Unsere Modellprognosen sind somit durch die beiden zusätzlichen Begründungen abgesichert. Im Juni werden die Inzidenzen wahrscheinlich klar unter 35 fallen. Man vergleiche dazu Tabelle 1. Wenn sich das Impftempo durch die Einbeziehung der Haus- und Betriebsärzte und bei ausreichender Impfstoffversorgung noch erhöht, könnten sich die Inzidenzen sogar noch schneller verringern.

Auch die kürzlich vom RKI veröffentlichte Prognose für die Intensivbettenbelegung mit COVID-19-Patienten ist nicht gelungen (siehe Abbildung 8, Seite 10, Täglicher Lagebericht des RKI zur Coronavirus-Krankheit 2019 (COVID-19) vom 23.04.2021). So wird darin für den 6. Mai eine Prognose von 6000 mit steigender Tendenz angegeben. Tatsächlich lag der Wert zu diesem Zeitpunkt bei 4 700 mit fallender Tendenz. Wie bei der missglückten Prognose für die Inzidenzen sind auch diese Werte viel zu hoch und könnten Besorgnisse in der Bevölkerung verbreiten, dass das Gesundheitssystem zusammenbrechen könnte.
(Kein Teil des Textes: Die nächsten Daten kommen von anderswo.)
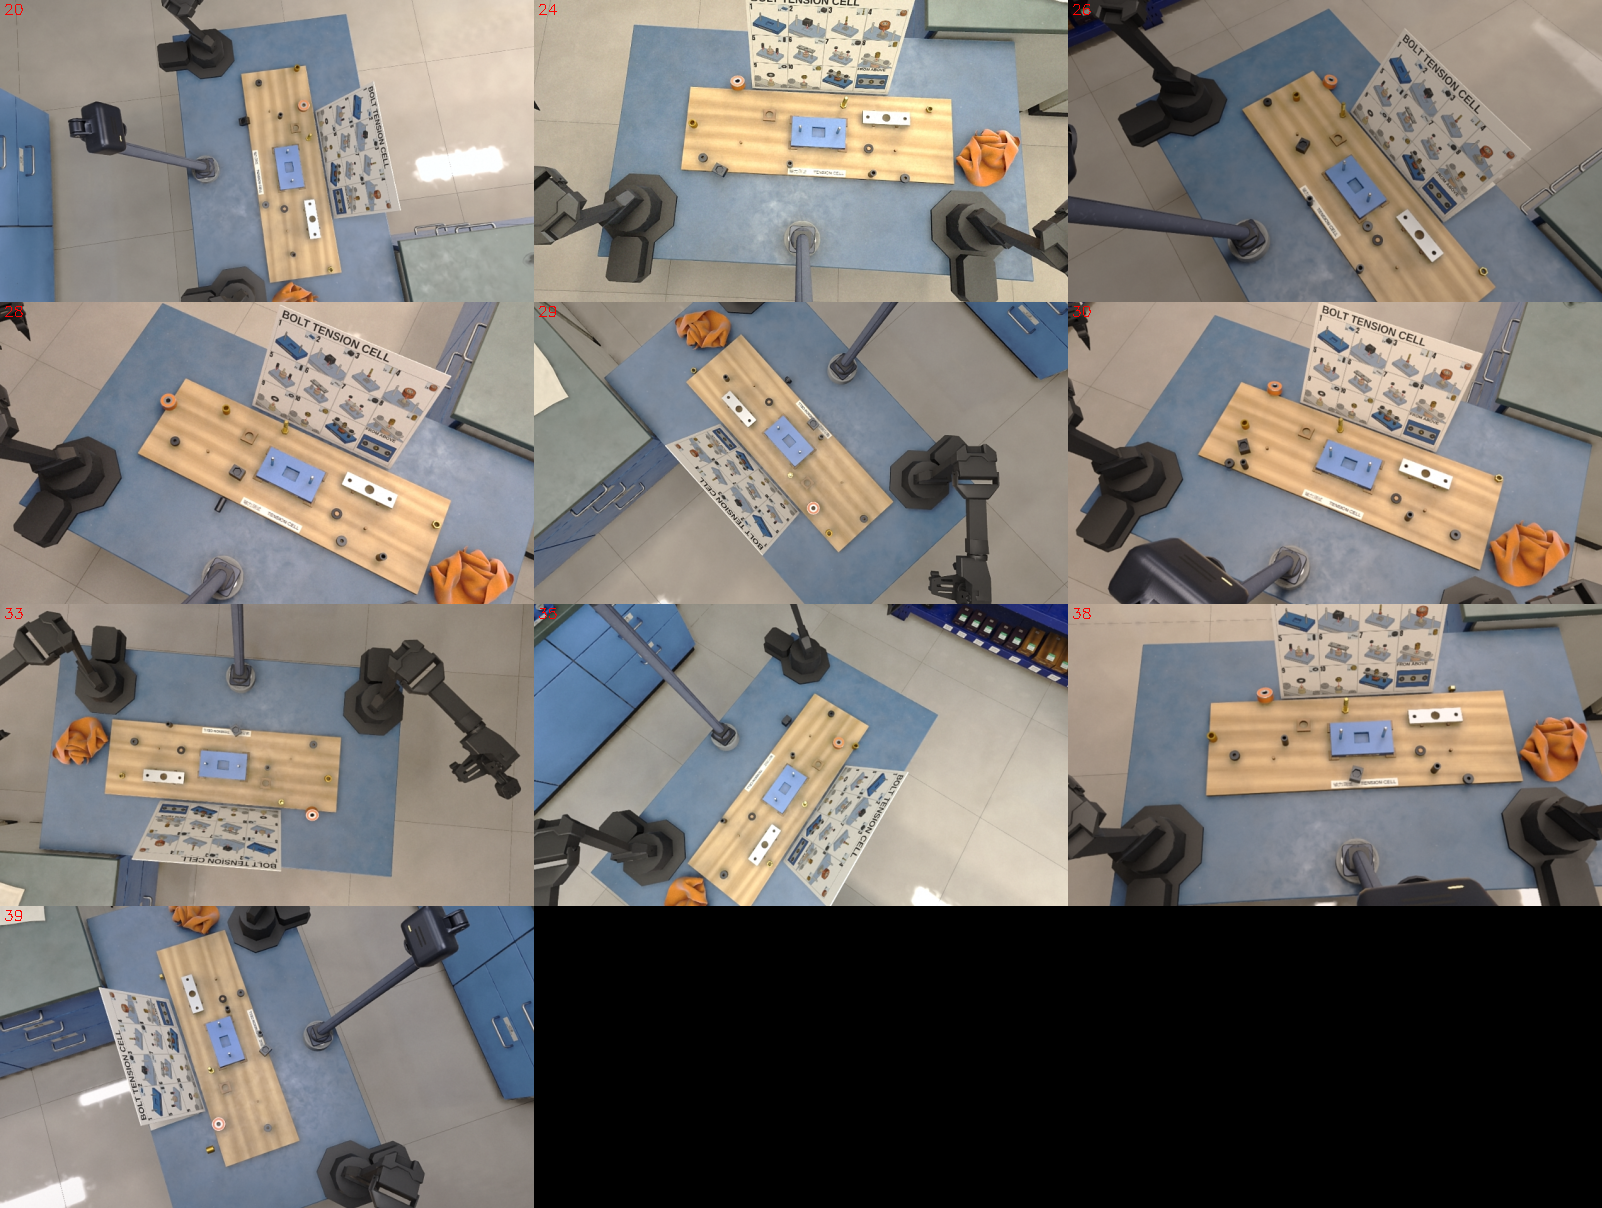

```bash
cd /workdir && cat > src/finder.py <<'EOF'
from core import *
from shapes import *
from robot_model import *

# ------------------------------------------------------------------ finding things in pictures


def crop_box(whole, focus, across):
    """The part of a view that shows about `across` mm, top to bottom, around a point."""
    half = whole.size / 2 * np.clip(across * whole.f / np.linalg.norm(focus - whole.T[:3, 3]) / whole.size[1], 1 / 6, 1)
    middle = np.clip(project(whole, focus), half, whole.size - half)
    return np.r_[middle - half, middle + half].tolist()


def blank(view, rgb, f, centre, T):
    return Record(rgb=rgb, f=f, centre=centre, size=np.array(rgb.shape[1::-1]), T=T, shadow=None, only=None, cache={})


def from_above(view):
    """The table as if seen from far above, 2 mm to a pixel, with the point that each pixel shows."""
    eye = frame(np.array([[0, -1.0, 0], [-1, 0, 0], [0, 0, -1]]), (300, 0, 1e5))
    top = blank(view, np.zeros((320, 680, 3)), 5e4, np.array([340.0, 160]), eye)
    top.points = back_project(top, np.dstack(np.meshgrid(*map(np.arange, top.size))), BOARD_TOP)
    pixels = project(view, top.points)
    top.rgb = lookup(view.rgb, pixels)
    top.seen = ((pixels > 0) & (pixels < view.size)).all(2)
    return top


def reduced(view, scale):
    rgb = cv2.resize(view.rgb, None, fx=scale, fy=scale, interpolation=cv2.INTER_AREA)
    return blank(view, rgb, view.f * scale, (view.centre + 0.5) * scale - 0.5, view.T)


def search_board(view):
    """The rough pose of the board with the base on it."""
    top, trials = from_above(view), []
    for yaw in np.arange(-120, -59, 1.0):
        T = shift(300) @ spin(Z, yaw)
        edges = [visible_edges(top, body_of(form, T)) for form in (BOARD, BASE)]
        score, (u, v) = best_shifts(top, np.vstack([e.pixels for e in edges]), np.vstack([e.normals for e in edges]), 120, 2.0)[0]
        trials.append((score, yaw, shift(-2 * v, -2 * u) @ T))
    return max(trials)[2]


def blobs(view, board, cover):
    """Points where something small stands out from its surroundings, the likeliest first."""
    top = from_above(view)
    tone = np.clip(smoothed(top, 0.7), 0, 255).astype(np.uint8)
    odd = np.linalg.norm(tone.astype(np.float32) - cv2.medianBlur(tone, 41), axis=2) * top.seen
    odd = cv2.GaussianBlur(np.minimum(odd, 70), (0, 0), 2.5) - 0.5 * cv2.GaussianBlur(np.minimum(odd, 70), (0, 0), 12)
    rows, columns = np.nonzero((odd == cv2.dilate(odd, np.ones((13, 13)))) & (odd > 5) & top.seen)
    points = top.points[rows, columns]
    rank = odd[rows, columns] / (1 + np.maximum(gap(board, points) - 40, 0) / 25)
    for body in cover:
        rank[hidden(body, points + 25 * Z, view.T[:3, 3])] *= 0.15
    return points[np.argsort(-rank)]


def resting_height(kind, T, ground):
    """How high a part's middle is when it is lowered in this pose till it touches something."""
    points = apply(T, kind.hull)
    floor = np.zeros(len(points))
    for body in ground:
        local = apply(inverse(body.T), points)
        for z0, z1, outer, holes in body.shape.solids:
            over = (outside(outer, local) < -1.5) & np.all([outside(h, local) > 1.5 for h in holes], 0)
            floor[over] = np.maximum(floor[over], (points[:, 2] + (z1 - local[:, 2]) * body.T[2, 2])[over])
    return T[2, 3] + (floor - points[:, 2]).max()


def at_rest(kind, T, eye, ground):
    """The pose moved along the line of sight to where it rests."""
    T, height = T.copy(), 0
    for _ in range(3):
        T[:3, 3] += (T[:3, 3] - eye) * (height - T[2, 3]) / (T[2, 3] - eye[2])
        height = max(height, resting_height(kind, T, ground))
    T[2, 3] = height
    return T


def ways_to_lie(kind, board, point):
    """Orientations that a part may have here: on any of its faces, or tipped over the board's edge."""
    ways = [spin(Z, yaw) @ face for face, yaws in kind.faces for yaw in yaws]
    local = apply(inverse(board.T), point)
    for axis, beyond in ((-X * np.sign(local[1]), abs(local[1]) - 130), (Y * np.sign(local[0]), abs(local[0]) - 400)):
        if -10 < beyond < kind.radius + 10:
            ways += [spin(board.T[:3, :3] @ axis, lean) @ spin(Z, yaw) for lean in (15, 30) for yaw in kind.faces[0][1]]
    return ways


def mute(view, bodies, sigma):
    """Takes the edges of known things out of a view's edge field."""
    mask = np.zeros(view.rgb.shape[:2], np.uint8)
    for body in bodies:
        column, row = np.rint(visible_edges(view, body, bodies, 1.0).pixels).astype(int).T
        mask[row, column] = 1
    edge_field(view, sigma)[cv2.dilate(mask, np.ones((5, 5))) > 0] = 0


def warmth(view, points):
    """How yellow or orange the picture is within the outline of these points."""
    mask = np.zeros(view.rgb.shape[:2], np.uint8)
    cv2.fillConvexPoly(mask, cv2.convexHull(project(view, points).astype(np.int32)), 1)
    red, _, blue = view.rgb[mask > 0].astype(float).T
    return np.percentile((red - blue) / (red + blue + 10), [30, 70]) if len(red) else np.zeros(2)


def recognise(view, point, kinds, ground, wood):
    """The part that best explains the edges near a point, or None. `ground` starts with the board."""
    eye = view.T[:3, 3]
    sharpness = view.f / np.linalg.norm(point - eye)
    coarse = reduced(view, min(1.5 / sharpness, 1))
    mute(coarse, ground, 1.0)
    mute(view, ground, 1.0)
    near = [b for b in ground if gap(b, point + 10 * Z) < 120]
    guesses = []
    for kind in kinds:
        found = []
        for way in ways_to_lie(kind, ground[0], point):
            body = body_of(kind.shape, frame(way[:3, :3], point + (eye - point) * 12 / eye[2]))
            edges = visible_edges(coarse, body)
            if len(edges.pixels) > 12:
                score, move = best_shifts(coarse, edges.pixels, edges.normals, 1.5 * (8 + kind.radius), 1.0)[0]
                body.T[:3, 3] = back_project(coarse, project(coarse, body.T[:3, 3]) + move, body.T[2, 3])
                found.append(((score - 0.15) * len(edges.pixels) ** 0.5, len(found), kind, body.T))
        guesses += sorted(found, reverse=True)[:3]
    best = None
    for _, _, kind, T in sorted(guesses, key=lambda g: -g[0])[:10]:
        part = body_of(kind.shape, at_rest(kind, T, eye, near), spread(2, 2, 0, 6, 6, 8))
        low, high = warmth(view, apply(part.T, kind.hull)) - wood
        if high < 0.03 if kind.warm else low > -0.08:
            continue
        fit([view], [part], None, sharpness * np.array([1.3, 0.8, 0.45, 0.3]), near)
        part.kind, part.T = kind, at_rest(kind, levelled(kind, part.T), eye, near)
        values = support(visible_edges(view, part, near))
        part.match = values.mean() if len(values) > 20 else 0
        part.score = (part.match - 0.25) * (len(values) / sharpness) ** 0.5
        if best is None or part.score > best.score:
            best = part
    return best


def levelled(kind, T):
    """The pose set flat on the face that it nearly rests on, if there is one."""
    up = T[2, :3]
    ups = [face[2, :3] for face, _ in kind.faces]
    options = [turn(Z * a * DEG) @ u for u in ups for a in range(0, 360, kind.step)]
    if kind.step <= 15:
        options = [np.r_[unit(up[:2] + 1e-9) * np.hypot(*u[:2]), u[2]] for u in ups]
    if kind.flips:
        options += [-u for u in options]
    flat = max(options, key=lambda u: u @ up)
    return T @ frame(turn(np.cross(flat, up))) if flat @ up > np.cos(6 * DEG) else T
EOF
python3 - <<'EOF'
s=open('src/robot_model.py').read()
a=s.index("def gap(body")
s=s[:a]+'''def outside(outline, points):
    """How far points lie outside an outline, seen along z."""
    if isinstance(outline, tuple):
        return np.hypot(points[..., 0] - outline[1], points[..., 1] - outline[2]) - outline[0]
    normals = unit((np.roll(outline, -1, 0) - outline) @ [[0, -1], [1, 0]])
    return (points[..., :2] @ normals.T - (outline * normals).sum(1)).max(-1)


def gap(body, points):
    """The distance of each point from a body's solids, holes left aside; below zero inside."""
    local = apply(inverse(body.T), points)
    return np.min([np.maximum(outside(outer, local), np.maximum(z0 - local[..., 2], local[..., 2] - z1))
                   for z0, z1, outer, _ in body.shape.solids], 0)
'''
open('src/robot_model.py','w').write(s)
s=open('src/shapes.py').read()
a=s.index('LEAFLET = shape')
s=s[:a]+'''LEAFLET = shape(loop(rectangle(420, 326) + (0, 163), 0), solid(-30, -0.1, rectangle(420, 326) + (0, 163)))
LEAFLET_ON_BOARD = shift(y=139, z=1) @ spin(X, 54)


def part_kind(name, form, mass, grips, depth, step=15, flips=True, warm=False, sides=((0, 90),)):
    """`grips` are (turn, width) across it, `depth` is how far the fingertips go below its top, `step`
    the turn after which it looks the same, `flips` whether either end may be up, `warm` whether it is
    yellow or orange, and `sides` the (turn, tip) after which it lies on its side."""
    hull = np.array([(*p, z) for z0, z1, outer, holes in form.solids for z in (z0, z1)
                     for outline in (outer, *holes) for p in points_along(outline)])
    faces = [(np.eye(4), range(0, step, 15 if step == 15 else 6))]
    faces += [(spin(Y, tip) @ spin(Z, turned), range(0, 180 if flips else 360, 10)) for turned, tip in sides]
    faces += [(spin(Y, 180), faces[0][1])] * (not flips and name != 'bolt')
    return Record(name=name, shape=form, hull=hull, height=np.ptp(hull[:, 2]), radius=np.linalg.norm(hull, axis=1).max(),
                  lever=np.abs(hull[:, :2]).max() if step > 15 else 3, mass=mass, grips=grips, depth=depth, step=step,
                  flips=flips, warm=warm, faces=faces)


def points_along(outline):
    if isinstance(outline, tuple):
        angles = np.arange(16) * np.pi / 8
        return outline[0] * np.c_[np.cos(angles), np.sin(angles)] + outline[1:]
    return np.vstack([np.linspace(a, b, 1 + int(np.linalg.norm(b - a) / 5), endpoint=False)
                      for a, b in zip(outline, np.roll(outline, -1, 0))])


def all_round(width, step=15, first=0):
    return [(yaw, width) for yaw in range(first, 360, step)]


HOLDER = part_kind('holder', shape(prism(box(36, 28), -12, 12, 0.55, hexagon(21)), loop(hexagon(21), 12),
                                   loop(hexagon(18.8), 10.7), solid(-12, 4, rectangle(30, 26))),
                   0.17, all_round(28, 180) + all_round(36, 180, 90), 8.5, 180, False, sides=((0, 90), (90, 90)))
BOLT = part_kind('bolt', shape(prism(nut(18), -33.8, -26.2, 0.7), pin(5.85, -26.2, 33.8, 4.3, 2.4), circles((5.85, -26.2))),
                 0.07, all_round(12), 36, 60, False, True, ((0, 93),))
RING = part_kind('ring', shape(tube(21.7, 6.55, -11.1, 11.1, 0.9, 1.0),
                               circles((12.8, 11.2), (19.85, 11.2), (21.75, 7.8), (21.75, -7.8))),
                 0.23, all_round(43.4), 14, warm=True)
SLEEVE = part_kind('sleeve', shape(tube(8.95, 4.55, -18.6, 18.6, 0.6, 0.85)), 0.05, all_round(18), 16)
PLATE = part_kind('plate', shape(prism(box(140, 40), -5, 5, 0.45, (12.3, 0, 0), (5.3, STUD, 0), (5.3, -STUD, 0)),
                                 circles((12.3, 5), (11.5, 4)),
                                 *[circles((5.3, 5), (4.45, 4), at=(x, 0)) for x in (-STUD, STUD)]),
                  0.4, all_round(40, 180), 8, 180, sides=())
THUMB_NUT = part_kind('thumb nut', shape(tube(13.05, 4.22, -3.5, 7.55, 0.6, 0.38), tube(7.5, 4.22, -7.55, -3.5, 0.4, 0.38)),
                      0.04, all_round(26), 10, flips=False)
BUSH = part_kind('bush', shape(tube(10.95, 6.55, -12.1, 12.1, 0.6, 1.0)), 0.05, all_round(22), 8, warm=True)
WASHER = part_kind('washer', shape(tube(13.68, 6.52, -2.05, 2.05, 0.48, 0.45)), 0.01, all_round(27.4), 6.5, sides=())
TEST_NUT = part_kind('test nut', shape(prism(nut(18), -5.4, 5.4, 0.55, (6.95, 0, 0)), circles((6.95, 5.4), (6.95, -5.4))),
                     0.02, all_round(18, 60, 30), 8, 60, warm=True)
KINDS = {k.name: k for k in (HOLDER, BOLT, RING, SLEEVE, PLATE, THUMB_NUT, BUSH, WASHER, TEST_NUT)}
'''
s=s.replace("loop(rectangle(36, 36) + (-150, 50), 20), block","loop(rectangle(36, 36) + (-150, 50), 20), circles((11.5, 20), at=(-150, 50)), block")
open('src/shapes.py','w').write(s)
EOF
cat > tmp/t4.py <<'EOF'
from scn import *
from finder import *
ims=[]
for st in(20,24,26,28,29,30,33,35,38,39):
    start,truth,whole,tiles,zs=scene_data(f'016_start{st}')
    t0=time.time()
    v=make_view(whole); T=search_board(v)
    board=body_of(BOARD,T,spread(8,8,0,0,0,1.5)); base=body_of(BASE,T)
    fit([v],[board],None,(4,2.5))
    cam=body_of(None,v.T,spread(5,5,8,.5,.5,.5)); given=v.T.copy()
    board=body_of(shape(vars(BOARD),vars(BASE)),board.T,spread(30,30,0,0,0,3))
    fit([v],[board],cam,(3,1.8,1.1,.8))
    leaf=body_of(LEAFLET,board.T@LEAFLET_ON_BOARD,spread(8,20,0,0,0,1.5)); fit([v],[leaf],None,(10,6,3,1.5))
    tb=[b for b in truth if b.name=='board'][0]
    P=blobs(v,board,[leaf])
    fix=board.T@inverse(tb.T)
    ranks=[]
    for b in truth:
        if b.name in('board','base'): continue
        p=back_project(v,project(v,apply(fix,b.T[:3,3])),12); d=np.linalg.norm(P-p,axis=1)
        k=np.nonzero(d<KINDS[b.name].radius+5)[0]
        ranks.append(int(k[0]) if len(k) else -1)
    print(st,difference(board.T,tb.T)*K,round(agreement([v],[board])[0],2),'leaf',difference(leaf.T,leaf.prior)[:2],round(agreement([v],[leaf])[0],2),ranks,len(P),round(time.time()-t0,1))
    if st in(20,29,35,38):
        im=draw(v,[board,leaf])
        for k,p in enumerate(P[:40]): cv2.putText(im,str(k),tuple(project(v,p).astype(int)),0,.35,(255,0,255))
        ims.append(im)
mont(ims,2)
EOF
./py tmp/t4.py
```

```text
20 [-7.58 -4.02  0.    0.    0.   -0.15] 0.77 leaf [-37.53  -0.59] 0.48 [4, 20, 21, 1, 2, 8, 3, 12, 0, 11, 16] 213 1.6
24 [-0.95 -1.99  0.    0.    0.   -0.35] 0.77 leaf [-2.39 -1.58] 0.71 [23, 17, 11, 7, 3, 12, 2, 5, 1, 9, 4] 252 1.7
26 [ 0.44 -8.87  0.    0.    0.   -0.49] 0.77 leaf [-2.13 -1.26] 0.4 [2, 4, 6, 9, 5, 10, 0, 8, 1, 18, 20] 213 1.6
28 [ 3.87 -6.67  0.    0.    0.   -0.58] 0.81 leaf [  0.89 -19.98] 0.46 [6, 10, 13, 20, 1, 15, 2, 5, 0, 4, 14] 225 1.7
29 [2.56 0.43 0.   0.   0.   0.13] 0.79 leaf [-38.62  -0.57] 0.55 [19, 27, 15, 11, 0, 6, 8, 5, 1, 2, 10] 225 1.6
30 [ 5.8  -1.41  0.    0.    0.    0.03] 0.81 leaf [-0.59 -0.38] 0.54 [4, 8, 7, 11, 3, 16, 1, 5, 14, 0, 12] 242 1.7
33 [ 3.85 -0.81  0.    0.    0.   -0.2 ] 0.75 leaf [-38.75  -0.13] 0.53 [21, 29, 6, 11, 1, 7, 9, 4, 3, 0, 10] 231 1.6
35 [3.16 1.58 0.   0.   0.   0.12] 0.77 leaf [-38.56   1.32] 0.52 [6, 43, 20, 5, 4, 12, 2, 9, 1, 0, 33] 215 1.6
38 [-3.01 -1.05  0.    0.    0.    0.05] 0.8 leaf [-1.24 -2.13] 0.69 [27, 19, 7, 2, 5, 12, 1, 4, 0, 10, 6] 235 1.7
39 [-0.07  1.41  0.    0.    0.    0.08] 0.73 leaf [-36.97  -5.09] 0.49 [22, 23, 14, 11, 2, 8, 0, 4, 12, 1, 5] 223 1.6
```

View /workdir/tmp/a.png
Unsere Prognosen sind in Abbildung 2 dargestellt. Der Höhepunkt der dritten Welle liegt nach dem Modell am 25. April bei etwa 5100. Danach folgt ein relativ starker Abfall bis auf etwa 2550 Ende Mai (von insgesamt etwa 34.000 insgesamt verfügbar gemeldeter Intensivbetten inkl. Notfallreserve, siehe Zeitreihe). Somit wird das Maximum der zweiten Welle mit 5750 vom 2. Januar deutlich unterschritten.

Die Zeitreihe der wöchentlichen Todesfälle folgt den Inzidenzen mit einem Verzug von ungefähr drei bis vier Wochen. Ende April bis Anfang Mai stagnierten die Werte zwischen 1600 und 1700 und werden danach langsam abnehmen bis zu einer Wochensumme von 1050 (Tagesdurchschnitt 150) Ende Mai. Jedenfalls sind sie sehr weit vom Maximum der zweiten Welle mit 6270 Anfang Januar (Tagesmittel 900) entfernt. Diese extrem starke Reduktion hat ebenfalls hauptsächlich das erfolgreiche Impfkonzept bewirkt, indem die besonders vulnerable Gruppe der über 80-Jährigen zuerst geimpft worden ist. Dieser Sachverhalt wird durch die Änderung des mittleren Alters auf den Intensivstationen bestärkt, der in der zweiten Welle bei mehr als 80 Jahren und jetzt in der dritten Welle bei 64 Jahren liegt.

Diese insgesamt sehr erfreulichen Prognosen, die wesentlich durch die erhöhten Impfquoten zustande kommen, lassen natürlich Lockerungen zu. Allerdings sollten diese mit einer höheren Anzahl an Tests kontrolliert werden. Wir alle sollten weiter durch umsichtiges Verhalten die künftige Entwicklung unterstützen mit dem Ziel, dauerhaft kleine Werte bei nur noch geringen Einschränkungen zu erreichen.

Die Bevölkerung hat sich in den fünfzehn Monaten seit Beginn der Pandemie weitestgehend vorbildlich verhalten. Das kann nicht in gleichen Maße über die politischen Entscheidungsträger gesagt werden, weil deren Bilanz nur mittelmäßig ausfällt, wie ein internationaler Vergleich (siehe The Covid Resilience Ranking, Bloomberg, 25.05.2021) zeigt (in der Weltrangliste steht Deutschland dort aktuell auf Platz 28.)